Frederic Weisbecker wrote:
> On Fri, Oct 23, 2009 at 06:37:44PM -0500, Mike Travis wrote:
>> With a large number of processors in a system there is an excessive amount
>> of messages sent to the system console.  It's estimated that with 4096
>> processors in a system, and the console baudrate set to 56K, the startup
>> messages will take about 84 minutes to clear the serial port.
>> This patch adds (for SGI UV only) a kernel start option "limit_console_
>> output" (or 'lco' for short), which when set provides the ability to
>> temporarily reduce the console loglevel during system startup.  This allows
>> informative messages to still be seen on the console without producing
>> excessive amounts of repetious messages.

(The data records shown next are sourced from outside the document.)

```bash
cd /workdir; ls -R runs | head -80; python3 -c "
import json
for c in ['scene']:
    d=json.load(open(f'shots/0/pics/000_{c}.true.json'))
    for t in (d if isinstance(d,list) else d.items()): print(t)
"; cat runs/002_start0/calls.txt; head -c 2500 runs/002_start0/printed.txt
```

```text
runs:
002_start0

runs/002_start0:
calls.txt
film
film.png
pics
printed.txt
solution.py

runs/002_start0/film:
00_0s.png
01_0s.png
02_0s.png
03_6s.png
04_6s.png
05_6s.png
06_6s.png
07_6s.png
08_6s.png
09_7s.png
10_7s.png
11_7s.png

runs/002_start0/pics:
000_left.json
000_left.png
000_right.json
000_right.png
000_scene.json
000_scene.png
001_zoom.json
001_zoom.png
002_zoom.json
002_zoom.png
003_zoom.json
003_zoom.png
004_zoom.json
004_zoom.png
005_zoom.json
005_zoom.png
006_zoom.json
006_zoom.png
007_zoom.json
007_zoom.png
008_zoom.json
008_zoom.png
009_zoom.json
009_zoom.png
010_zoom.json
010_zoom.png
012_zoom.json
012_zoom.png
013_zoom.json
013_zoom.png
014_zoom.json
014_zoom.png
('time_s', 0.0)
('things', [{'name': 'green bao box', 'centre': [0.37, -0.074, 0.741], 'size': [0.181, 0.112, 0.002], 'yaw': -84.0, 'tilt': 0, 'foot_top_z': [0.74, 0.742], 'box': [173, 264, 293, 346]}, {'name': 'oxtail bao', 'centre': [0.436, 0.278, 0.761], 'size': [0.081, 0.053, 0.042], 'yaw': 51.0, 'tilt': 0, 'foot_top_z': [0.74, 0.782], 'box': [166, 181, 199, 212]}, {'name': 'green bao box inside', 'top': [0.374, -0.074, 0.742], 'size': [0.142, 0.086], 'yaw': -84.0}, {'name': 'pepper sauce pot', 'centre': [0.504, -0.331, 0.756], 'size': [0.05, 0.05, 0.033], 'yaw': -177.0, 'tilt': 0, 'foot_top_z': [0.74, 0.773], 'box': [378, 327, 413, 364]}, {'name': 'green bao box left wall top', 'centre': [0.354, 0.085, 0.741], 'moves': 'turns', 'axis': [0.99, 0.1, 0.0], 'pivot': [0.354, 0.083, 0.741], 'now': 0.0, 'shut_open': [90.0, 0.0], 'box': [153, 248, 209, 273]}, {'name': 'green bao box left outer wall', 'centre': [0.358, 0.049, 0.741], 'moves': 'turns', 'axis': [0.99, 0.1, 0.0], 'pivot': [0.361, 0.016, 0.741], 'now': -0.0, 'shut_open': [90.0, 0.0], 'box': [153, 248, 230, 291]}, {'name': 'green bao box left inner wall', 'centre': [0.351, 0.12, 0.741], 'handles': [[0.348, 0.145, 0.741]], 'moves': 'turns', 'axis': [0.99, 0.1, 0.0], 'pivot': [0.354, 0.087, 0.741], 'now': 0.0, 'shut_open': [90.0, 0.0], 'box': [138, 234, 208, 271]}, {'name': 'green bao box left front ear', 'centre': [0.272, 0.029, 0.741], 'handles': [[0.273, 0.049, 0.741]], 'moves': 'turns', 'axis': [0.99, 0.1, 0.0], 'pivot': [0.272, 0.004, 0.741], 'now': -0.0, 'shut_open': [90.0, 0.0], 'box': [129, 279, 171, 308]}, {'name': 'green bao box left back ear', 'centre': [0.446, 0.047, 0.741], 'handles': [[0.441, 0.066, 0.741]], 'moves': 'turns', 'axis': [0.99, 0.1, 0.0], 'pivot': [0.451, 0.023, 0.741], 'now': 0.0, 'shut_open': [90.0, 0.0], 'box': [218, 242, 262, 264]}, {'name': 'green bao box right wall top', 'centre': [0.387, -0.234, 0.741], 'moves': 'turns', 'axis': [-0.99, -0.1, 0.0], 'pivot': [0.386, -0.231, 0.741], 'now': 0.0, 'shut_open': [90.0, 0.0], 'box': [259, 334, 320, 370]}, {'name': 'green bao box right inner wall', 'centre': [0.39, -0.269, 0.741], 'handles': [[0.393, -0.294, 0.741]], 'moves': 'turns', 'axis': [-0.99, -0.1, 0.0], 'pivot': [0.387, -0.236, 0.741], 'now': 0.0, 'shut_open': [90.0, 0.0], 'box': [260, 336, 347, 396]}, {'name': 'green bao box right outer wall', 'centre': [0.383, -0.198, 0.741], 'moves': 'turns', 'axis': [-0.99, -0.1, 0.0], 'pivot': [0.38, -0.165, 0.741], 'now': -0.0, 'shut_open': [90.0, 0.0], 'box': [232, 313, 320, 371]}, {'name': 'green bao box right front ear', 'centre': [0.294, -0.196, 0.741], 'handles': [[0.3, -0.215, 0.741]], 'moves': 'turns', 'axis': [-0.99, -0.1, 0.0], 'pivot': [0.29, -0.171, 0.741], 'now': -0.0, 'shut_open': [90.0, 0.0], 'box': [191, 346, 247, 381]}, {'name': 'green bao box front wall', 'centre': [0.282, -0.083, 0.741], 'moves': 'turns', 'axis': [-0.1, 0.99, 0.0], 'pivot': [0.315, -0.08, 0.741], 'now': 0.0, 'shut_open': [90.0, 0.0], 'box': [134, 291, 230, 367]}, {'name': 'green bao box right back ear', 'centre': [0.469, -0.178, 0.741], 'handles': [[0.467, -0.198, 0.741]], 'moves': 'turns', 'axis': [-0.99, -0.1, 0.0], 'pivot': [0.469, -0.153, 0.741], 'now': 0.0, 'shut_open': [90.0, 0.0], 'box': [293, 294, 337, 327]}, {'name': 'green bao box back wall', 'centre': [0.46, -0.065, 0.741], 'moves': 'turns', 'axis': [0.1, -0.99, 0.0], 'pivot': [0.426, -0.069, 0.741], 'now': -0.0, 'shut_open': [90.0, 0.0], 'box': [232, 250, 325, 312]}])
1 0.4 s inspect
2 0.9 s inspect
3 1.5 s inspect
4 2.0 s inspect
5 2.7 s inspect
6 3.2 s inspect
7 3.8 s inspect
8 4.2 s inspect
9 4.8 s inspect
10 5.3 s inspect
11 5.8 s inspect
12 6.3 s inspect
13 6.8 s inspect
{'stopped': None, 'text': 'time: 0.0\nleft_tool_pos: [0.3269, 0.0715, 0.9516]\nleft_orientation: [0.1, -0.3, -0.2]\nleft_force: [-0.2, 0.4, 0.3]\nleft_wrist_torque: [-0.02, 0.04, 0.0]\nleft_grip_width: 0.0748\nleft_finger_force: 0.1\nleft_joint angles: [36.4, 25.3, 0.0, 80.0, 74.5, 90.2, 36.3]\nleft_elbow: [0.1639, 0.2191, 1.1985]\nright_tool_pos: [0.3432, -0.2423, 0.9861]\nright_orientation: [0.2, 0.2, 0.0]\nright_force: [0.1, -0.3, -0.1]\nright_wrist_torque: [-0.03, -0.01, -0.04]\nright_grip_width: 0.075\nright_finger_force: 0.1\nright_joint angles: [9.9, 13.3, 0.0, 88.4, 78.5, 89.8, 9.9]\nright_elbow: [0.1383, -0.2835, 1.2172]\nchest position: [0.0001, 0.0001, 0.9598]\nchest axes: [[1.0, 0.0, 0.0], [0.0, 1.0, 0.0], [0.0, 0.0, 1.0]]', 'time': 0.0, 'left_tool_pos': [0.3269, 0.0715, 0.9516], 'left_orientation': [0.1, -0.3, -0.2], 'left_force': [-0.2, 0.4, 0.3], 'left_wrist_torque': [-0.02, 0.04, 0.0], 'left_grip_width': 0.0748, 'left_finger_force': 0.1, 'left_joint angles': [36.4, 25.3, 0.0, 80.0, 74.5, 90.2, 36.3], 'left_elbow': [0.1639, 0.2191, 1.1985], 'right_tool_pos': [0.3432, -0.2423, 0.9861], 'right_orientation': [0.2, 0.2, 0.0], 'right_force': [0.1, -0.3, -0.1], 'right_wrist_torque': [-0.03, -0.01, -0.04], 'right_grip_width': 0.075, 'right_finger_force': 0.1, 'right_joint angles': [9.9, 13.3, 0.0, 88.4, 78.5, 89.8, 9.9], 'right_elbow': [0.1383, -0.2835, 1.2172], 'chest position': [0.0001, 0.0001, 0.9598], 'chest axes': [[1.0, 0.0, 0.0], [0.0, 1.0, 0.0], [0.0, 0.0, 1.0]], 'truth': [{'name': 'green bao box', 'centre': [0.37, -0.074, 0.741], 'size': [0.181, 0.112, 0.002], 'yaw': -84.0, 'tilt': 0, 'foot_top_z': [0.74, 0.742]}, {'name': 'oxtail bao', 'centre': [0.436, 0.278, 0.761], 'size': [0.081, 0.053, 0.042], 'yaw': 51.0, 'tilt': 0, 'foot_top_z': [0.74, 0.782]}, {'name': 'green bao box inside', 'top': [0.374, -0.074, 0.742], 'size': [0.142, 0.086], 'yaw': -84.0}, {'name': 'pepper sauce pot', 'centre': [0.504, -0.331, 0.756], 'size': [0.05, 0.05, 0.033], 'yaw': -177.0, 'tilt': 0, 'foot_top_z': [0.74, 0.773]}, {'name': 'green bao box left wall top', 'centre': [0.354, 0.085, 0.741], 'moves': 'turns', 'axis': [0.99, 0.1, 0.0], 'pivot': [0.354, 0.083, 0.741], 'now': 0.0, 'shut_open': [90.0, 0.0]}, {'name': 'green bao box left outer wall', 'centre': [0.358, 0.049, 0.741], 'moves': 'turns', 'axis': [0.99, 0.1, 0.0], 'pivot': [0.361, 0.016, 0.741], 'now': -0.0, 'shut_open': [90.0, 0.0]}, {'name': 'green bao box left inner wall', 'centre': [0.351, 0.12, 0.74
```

>> Note that all the messages are still available in the kernel log buffer.
> Well, this problem does not only concerns SGI UV but all boxes with a large
> number of cpus.
> Also, instead of adding the same conditionals in multiple places to solve
> the same problem (and that may even expand if we go further the SGI UV case,
> for example with other archs cpu up/down events), may be can you centralize,
> institutionalize this issue by using the existing printk mechanisms.
> I mean, may be that could be addressed by adding a new printk
> level flag, and then associate the desired filters against it.
> KERN_CPU could be a name, since this is targetting cpu events.

I did try out something like this but the changes quickly became very intrusive,
and I was hoping for a "lighter" touch.  The other potential fallout of adding
another printk level might affect user programs that sift through the dmesg
log for "interesting" info.

Also, I could use some other config option to enable this, it's just that the
existing X86_UV was too convenient.  ;-)  I believe most systems would want this
turned off so the code size shrinks.  And until you get the number of cpus into
the hundreds and thousands, the messages usually just fly by - particularly if
you're on a desktop system which has almost an infinite baud rate to the screen,
and usually hides the messages behind a splash screen anyways.